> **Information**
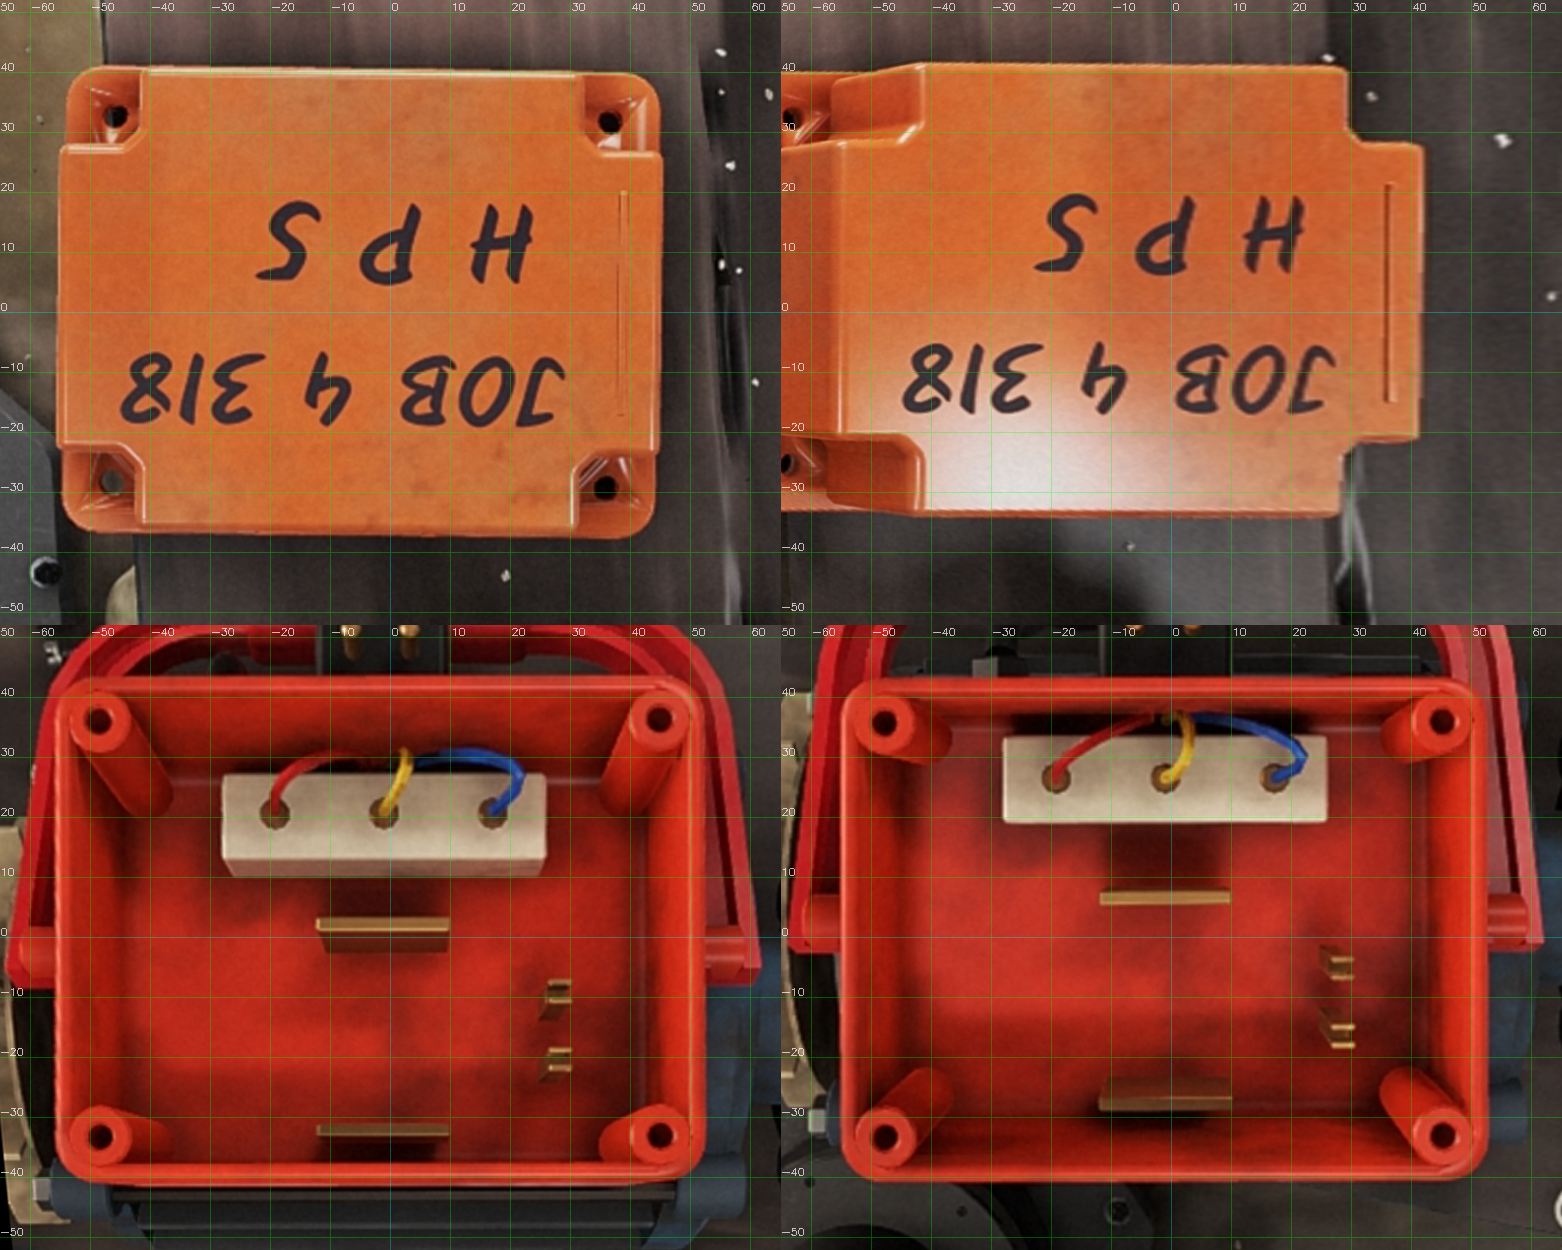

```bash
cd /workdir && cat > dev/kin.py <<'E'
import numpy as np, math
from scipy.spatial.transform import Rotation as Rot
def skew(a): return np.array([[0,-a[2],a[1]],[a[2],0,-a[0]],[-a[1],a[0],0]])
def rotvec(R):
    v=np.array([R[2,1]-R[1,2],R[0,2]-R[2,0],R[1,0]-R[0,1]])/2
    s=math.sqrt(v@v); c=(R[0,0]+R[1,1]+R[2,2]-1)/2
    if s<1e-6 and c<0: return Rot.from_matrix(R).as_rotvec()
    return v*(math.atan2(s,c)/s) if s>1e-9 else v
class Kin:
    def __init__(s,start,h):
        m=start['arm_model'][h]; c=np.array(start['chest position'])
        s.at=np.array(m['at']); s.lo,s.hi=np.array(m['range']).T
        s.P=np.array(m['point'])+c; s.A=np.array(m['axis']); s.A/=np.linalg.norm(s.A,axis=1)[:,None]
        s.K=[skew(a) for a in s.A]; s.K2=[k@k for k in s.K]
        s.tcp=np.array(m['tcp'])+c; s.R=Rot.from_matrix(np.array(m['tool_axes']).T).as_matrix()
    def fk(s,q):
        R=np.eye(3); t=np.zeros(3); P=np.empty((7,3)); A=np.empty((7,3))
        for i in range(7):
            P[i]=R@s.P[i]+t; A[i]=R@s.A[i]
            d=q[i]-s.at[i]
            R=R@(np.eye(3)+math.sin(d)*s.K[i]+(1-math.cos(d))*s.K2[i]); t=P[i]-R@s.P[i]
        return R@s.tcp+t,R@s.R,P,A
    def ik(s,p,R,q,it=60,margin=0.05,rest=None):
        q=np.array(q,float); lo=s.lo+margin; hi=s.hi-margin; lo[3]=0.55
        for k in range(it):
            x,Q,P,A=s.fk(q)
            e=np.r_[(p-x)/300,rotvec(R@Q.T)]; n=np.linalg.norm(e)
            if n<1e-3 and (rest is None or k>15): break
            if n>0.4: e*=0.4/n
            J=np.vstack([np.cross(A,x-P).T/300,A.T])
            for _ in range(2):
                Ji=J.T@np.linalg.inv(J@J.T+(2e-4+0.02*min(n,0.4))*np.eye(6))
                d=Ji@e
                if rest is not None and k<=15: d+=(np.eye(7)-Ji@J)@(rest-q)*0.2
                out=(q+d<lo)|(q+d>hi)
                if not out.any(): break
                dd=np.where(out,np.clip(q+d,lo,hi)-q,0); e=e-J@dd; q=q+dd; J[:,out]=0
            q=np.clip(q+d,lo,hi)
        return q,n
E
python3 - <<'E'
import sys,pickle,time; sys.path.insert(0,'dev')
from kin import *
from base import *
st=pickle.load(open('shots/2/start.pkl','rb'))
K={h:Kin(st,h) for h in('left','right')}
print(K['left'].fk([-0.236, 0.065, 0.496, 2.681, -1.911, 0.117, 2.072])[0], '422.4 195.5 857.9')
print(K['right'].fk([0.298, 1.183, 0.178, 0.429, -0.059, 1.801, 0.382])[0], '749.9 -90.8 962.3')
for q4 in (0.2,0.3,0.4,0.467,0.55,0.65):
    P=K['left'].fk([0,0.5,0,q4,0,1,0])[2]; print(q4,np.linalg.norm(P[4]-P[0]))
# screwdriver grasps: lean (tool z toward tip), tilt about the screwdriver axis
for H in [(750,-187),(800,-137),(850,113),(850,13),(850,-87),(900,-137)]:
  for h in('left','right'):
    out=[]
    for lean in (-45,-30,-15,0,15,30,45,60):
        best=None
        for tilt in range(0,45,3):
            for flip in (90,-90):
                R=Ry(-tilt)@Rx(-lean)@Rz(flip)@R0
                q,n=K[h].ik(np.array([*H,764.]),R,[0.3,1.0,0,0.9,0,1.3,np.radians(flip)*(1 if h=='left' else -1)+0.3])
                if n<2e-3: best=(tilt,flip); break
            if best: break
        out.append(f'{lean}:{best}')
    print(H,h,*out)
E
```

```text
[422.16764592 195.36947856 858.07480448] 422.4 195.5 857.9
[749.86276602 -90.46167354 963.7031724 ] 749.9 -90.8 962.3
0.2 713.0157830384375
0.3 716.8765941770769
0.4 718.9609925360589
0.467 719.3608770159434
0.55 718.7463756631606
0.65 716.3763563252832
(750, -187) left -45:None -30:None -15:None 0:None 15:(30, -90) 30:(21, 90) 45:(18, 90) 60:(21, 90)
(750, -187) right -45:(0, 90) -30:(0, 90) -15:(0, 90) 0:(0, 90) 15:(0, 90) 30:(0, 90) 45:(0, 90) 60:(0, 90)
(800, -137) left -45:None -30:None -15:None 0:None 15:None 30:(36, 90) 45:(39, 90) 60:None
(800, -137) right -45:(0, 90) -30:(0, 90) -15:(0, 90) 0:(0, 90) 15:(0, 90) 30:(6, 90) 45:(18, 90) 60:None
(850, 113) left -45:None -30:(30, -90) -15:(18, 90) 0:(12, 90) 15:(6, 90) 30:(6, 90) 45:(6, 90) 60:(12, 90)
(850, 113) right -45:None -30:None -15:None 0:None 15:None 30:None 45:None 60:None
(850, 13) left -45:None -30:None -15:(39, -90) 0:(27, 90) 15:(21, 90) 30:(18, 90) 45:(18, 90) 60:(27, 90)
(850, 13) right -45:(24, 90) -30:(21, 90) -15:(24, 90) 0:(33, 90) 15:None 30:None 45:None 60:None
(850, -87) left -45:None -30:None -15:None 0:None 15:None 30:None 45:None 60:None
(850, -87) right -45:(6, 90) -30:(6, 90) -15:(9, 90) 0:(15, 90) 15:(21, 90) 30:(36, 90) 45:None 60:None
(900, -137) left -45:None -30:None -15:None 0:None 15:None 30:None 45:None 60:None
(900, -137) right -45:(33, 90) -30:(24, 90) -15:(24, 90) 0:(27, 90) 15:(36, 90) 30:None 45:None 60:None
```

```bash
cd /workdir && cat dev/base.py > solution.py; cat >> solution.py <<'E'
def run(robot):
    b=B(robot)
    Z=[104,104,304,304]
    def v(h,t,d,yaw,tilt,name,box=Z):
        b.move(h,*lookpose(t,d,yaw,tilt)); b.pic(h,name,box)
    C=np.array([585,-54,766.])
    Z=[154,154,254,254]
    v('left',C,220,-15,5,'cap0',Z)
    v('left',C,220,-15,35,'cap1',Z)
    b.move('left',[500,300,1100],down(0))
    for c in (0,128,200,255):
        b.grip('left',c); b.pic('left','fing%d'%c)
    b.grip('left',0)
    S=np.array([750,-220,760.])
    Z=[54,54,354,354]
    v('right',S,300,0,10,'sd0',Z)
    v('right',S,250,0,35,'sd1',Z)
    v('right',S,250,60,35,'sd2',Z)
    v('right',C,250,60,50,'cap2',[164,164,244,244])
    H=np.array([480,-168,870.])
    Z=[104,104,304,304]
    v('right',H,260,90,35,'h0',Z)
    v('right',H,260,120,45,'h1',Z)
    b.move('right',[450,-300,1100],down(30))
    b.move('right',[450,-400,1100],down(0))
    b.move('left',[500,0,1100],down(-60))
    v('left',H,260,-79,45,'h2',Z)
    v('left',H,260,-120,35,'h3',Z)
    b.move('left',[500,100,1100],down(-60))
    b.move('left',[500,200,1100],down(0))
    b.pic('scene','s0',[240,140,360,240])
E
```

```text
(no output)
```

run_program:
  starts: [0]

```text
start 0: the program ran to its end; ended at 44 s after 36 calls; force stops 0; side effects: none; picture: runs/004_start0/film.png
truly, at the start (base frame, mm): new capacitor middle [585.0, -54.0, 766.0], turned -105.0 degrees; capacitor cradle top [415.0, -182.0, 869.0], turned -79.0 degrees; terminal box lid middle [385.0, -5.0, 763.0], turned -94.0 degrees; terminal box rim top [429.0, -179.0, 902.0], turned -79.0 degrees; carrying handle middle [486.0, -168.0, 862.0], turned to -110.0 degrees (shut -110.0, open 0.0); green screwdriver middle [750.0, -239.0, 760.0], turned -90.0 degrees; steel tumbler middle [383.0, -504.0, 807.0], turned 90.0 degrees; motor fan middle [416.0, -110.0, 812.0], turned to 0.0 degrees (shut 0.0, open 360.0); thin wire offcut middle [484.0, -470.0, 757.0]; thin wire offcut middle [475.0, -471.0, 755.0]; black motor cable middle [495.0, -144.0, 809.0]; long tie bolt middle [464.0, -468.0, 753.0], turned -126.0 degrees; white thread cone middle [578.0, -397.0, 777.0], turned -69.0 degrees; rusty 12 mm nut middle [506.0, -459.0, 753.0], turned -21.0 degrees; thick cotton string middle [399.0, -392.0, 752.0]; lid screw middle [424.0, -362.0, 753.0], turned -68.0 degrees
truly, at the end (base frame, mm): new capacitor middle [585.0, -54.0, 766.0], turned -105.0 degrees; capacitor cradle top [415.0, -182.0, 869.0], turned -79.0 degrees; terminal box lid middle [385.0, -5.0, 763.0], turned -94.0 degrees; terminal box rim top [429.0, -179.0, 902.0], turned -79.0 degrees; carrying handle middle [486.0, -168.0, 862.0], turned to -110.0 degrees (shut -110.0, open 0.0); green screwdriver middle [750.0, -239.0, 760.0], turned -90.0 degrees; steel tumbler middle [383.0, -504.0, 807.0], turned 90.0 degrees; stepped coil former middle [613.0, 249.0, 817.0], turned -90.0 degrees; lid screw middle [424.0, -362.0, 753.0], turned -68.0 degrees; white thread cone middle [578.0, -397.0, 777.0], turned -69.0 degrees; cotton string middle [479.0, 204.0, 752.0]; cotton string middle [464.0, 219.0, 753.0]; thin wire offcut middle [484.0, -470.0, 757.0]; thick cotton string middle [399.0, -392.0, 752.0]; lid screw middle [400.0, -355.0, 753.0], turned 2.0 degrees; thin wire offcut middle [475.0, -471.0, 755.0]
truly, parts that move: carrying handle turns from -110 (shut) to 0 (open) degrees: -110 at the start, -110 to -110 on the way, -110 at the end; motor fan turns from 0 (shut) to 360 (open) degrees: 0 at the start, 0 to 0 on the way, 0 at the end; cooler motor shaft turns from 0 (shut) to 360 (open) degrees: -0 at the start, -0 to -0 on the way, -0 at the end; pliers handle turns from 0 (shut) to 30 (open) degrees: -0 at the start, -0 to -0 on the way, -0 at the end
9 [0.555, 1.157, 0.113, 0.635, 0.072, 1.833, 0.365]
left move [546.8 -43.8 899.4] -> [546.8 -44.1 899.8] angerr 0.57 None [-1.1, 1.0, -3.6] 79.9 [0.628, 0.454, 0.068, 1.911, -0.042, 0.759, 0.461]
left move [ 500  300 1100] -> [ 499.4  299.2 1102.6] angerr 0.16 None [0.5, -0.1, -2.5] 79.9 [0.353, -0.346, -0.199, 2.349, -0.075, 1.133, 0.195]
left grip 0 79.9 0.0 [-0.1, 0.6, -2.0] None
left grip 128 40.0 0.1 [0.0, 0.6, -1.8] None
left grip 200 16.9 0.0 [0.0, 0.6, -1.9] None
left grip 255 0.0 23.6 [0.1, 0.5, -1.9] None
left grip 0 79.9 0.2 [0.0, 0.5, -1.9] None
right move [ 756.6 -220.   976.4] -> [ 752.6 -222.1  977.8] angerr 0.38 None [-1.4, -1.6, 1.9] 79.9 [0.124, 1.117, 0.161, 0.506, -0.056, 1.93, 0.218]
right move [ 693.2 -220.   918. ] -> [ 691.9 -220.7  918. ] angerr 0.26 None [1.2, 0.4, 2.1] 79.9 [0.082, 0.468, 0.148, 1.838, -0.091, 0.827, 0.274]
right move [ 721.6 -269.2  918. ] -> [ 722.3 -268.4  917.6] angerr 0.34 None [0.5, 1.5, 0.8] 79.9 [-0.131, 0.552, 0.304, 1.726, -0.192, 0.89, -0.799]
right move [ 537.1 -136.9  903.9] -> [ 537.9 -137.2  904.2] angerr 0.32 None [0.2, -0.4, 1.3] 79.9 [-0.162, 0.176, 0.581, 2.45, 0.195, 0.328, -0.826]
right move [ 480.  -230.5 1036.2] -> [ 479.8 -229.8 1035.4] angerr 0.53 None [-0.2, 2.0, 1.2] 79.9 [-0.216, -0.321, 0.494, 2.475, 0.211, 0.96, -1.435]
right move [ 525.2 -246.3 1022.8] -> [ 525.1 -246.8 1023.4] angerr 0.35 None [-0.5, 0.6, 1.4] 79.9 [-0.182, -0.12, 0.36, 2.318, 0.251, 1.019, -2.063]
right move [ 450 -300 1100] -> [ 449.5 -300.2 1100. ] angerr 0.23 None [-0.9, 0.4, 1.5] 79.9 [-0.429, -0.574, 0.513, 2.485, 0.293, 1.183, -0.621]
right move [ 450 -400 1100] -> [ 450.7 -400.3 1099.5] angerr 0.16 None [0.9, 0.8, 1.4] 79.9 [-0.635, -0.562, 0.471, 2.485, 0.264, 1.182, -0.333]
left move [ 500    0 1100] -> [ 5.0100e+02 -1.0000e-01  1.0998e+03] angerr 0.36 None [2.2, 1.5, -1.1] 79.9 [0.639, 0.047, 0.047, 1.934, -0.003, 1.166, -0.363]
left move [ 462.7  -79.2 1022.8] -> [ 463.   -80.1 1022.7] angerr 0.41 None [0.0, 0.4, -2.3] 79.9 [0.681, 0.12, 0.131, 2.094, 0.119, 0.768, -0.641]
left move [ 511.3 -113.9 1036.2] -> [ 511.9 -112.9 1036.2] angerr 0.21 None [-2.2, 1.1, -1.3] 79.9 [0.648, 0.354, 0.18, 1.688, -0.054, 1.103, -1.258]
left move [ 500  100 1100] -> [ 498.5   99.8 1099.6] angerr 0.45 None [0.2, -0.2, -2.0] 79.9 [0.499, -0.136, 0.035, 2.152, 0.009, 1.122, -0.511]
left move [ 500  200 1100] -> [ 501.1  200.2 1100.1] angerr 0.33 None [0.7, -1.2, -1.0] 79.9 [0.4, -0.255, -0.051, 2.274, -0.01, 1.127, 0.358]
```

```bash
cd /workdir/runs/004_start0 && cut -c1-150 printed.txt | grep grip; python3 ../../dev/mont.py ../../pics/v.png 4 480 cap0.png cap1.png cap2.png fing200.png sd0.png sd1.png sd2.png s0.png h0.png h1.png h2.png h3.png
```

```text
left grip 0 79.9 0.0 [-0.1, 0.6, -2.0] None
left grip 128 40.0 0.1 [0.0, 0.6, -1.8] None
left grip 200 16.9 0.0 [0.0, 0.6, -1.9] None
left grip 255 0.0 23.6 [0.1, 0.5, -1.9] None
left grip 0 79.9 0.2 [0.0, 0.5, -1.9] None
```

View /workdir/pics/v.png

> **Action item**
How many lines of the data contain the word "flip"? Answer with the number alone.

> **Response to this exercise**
4